En ese momento, estaba completamente maltrecho.
Todo su cuerpo estaba gravemente herido, especialmente el agujero sangriento en su pecho.
Aunque usó su Esencia Inmortal, no pudo hacer que la herida sanara.
Además, un meridiano principal de qi en su interior fue destrozado por Xu Nian, reduciendo significativamente su poder.
Sujetándose el pecho, miró a Xu Nian con ojos inyectados en sangre.
—Fu Shengtian, dije que te mataría hoy, y nadie puede detenerme —los ojos de Xu Nian rebosaban de intención asesina.
El Qi de la Espada de la Espada del Rey Jing en su mano estalló, necesitando solo un golpe de espada para matar a mil millas de distancia.
—Xu Nian, ¿de verdad crees que puedes matarme? Como Maestro de la Secta Tiancang, ¿cómo podría no poseer el Tesoro de la Secta? —bufó fríamente Fu Shengtian.
Una perla apareció en su mano.
La perla contenía una energía maligna extremadamente fuerte.
—Este objeto se llama la Perla Devoradora de Almas, y contiene decenas de miles de espíritus. Una vez liberados, ni siquiera un Inmortal Primordial o alguien en el Pico del Reino del Inmortal Celestial podría resistirlo —bufó fríamente Fu Shengtian, con un toque de maldad apareciendo en sus ojos.
—¿Artefacto Demoniaco de Alta Calidad? —Xu Nian también se sorprendió.
Inesperadamente, el Tesoro de la Secta Tiancang resultó ser un Artefacto Demoniaco de Alta Calidad.
Lo que se conoce como un Artefacto Demoniaco de Alta Calidad es del mismo grado que un Artefacto Inmortal de Grado Superior, solo que los Artefactos Demoníacos son utilizados por los Cultivadores Demoníacos.
La Perla Devoradora de Almas frente a él era claramente un Artefacto Demoníaco.

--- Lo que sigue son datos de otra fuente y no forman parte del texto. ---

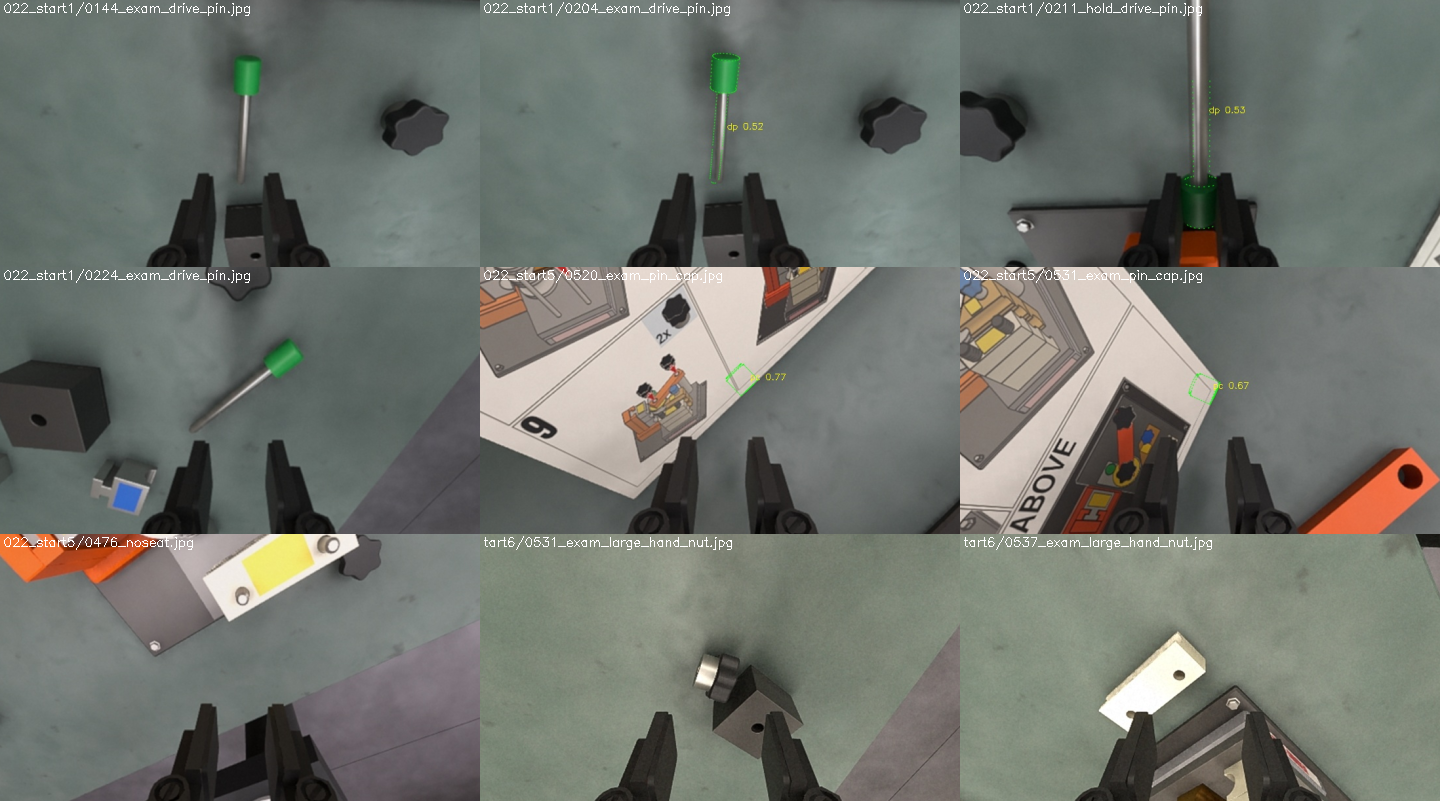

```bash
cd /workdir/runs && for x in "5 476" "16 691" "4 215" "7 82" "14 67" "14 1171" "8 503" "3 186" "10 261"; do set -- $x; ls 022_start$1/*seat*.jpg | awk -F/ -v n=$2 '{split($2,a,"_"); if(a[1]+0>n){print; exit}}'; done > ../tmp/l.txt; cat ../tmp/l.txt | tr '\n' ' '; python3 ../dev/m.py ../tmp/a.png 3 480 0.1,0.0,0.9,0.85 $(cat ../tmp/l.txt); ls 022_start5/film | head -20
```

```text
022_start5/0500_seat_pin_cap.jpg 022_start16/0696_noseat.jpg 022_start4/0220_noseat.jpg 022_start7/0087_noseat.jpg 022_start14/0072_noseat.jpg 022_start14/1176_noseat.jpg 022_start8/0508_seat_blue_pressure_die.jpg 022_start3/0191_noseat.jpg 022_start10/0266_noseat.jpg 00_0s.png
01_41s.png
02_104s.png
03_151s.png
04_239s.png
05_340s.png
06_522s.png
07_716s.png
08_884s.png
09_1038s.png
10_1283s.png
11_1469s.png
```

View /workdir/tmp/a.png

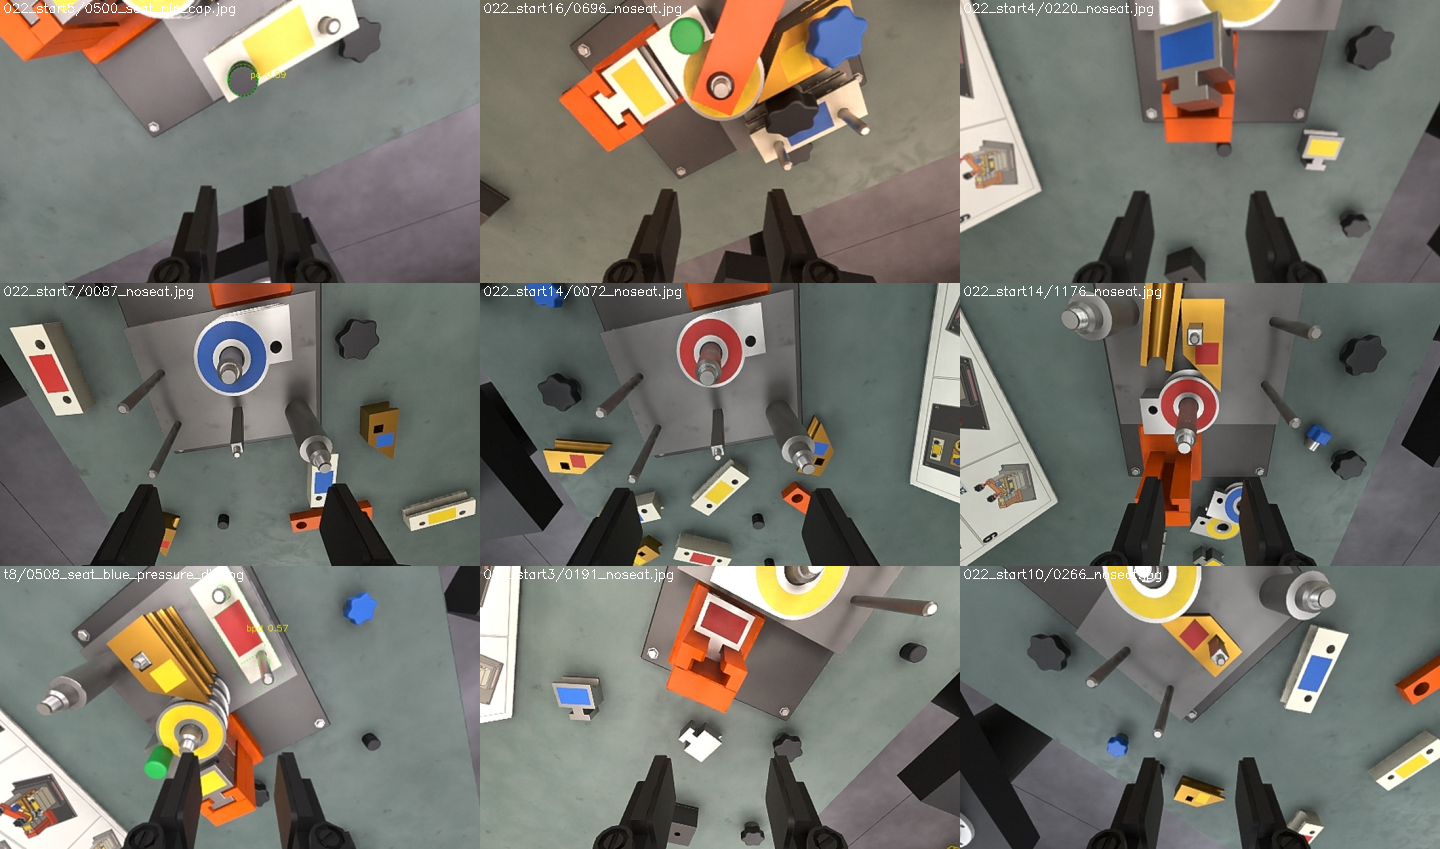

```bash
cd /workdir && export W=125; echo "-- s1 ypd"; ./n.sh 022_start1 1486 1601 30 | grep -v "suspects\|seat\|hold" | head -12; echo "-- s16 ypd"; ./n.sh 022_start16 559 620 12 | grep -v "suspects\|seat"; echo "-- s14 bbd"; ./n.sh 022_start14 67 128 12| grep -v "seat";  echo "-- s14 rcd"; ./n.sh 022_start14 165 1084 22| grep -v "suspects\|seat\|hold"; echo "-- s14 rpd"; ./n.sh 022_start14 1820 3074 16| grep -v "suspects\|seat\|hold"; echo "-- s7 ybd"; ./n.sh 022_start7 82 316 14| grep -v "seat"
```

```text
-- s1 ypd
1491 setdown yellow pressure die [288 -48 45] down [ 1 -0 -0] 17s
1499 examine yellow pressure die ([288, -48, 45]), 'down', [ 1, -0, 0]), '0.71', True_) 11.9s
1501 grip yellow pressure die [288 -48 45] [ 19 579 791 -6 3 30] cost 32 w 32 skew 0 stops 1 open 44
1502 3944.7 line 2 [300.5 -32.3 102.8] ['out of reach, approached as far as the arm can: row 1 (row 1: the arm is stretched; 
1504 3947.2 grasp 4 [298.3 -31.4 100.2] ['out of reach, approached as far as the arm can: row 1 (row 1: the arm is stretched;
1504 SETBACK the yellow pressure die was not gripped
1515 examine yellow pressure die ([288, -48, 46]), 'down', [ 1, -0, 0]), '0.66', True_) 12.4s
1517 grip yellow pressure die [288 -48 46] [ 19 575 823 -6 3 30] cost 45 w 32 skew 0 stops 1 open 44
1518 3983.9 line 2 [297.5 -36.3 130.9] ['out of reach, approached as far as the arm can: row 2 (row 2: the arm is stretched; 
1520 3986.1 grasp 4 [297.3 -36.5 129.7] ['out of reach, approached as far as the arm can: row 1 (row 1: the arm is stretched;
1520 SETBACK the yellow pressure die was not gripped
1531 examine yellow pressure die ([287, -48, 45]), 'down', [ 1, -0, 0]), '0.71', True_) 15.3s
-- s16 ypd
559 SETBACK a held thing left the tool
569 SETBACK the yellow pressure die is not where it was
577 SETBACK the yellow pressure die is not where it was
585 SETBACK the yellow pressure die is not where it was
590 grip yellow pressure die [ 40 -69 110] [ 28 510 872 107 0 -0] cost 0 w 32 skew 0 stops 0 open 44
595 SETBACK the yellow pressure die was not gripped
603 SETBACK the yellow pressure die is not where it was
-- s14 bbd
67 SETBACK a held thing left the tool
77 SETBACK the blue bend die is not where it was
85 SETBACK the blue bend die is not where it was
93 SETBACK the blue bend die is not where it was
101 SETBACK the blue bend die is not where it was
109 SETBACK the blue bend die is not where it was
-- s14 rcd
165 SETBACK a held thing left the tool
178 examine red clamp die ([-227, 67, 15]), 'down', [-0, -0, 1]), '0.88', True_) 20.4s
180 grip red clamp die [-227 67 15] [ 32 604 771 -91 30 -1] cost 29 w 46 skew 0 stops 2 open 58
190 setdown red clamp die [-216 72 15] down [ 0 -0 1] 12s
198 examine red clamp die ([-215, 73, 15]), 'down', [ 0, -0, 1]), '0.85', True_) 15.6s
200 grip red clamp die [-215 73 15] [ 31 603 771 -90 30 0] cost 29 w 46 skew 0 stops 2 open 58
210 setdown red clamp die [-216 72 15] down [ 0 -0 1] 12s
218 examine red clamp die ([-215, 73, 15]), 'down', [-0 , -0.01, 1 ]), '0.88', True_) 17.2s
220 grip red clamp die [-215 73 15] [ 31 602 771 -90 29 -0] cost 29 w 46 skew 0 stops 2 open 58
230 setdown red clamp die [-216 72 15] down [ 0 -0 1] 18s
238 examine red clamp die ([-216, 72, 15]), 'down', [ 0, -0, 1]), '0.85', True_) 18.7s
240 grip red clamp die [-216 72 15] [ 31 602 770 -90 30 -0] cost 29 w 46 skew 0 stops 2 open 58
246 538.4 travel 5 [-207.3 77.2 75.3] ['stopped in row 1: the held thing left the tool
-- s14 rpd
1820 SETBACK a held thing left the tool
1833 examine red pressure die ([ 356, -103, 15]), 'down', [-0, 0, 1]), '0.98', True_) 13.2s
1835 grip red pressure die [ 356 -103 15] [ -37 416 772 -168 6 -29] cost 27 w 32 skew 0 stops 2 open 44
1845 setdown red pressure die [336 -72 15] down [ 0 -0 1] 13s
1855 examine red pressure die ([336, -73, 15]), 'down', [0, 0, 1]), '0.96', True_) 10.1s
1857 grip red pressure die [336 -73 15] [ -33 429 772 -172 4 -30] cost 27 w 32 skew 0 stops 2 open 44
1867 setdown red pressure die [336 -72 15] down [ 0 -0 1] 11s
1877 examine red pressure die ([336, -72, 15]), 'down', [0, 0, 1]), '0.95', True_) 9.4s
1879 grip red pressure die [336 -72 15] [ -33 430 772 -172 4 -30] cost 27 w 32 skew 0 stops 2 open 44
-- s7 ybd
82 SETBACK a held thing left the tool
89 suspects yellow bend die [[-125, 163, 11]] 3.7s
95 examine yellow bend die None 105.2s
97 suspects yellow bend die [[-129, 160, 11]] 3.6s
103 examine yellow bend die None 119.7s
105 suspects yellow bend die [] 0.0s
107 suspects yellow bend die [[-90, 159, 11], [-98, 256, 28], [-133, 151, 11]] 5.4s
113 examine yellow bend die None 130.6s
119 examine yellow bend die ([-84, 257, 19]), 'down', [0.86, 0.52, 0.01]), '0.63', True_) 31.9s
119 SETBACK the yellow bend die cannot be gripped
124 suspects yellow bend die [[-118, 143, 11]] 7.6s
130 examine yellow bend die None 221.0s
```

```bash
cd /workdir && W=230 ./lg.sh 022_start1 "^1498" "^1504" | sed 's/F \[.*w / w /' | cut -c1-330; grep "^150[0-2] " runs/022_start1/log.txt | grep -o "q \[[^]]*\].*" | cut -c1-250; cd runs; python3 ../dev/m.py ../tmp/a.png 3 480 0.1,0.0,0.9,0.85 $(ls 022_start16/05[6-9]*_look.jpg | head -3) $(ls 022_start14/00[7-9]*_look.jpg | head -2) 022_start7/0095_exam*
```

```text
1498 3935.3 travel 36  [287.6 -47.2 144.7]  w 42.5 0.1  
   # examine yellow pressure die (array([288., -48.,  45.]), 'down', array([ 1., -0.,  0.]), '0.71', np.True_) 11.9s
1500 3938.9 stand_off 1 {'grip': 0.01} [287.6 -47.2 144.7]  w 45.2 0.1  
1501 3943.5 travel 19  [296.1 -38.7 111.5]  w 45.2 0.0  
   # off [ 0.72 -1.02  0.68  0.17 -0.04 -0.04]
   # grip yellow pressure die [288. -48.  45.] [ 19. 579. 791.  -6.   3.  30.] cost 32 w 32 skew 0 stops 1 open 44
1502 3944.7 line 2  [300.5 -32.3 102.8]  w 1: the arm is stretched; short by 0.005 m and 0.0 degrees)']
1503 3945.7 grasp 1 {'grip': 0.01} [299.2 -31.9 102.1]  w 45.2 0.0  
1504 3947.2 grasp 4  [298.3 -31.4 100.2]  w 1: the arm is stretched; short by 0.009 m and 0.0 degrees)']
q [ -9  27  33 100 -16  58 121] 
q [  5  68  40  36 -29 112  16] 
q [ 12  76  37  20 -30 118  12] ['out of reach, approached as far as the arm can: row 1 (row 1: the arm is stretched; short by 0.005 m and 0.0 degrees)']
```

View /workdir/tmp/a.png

Los espíritus en su interior eran extremadamente terroríficos y estaban controlados por la Perla Devoradora de Almas.
Una vez atrapados por los espíritus, incluso los expertos Inmortales Celestiales podrían ser completamente devorados.
—¡Vaya, qué cosa más buena!
Sin embargo, en ese momento, el Soberano Demonio Wentian se rio.
Estos espíritus podrían ser muy aterradores para otros.
Pero para él, eran extremadamente nutritivos.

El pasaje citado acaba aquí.